W ostępach Mokrej Góry w Puszczy Boreckiej nie jest łatwo znaleźć ten ciekawy obiekt. Drewniany domek od koloru ścian nazywany Czerwonym Domkiem to leśna przystań pochodząca jeszcze z czasów niemieckiej administracji lasów. Możliwe, że nazwa pobliskiej osady Czerwonego Dworu wzięła się od tego domku... albo odwrotnie pomalowano go na kolor związany z nazwą osady. Dawno temu poszukiwałem tego domku dość długo bo nie było map i GPS-ów, teraz trafić tu łatwiej i jest okazja na ciekawy spacer po jeszcze nie wyciętych starych lasach Puszczy Boreckiej. Ale leśnicy się starają i wokół Domku już przeszła niejedna wycinka.
Taki przekąs bo bardzo cenne drzewostany puszczańskie są dewastowane mało wyrafinowaną metodą zrębu zupełnego, wskazane przez pasjonatów regionu stanowiska cennych ptaków i porostów czy owadów są lekceważone.
Warto wiedzieć, że onegdaj juz były opracowane dokumenty na objęcie ochroną Puszczy Boreckiej jako parku krajobrazowego. Czas płynie i zamysly się rozpłyneły. Polityka i zmiana celów przyświecających gospodarce leśnej zamiotły pomysły ochronne pod dywan.
Tak naprawdę obszar Puszczy Boreckiej powinien zostać Parkiem Narodowym z korzyścią zarówno dla leśników, przyrody i aspiracji turystycznych regionu.
Ustanowione na obszarze Puszczy Obszary Natura 2000 nie mogą się doczekać opracowania sensownego planu zadań ochronnych, komuś jest pewnie tak wygodnie.
Na razie rębnia idzie na całego, IKEA przecież musi mieć z czego klepać swoje klepki.
To smutne ale wracając do Czerwonego Domku - cieszył się on poważaniem i estymą wśród puszczańskich wędrowców i myśliwych zawsze był otwarty i można tam było nieco odetchnąć a nawet rozpalić ogień w prowizorycznej kozie.
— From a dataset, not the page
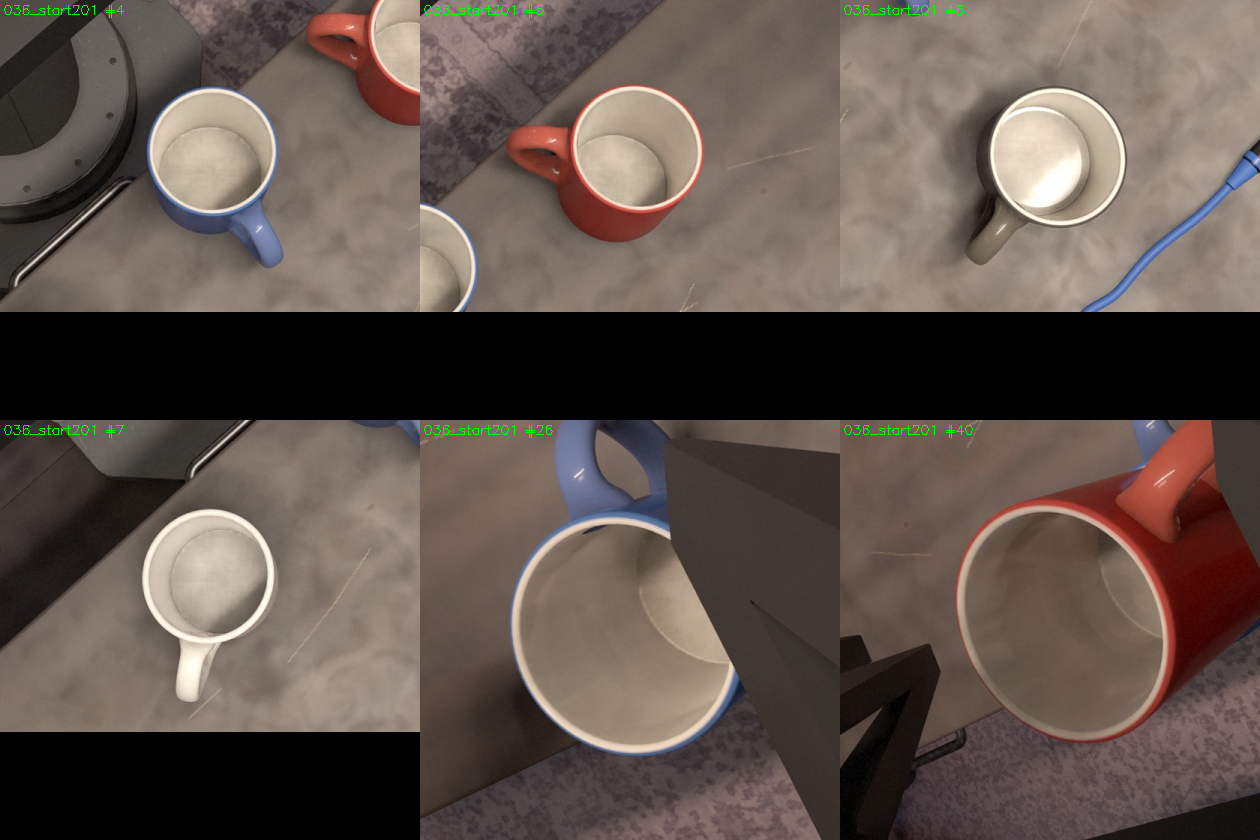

Ostatnia wizyta pokazała brak pomysłu leśników na to miejsce, drzwi zamknięte na kłódkę. Można tam wejść przez otwory po oknach ale co to za przyjemność... Potrzeba tylko niewielkiego remontu krawędzi dachu, może mały remont piecyka i ustalenie zasady użytkowania a tak idziesz, idziesz a jak dojdziesz to całujesz kłódkę i ... idziesz dalej. Nadleśnictwo Borki woli pewnie aby nikt się nie pałętał po terenach wycinkowych w lesie.
Do kesza nie można legalnie dojechać keszowozem, trzeba zostawić auto w okolicach Zamościa albo na drodze z Łękuka do Woliska. Ale rowerkiem da się śmigać pod same drzwi, szkoda, że zamknięte. Kordy wskazują miejsce ukrycia kesza nieopodal Czerwonego Domku. Jeśli możecie to zabierajcie wszelkie śmieci zostawione przez przygodnych turystów... Miłej wędrówki...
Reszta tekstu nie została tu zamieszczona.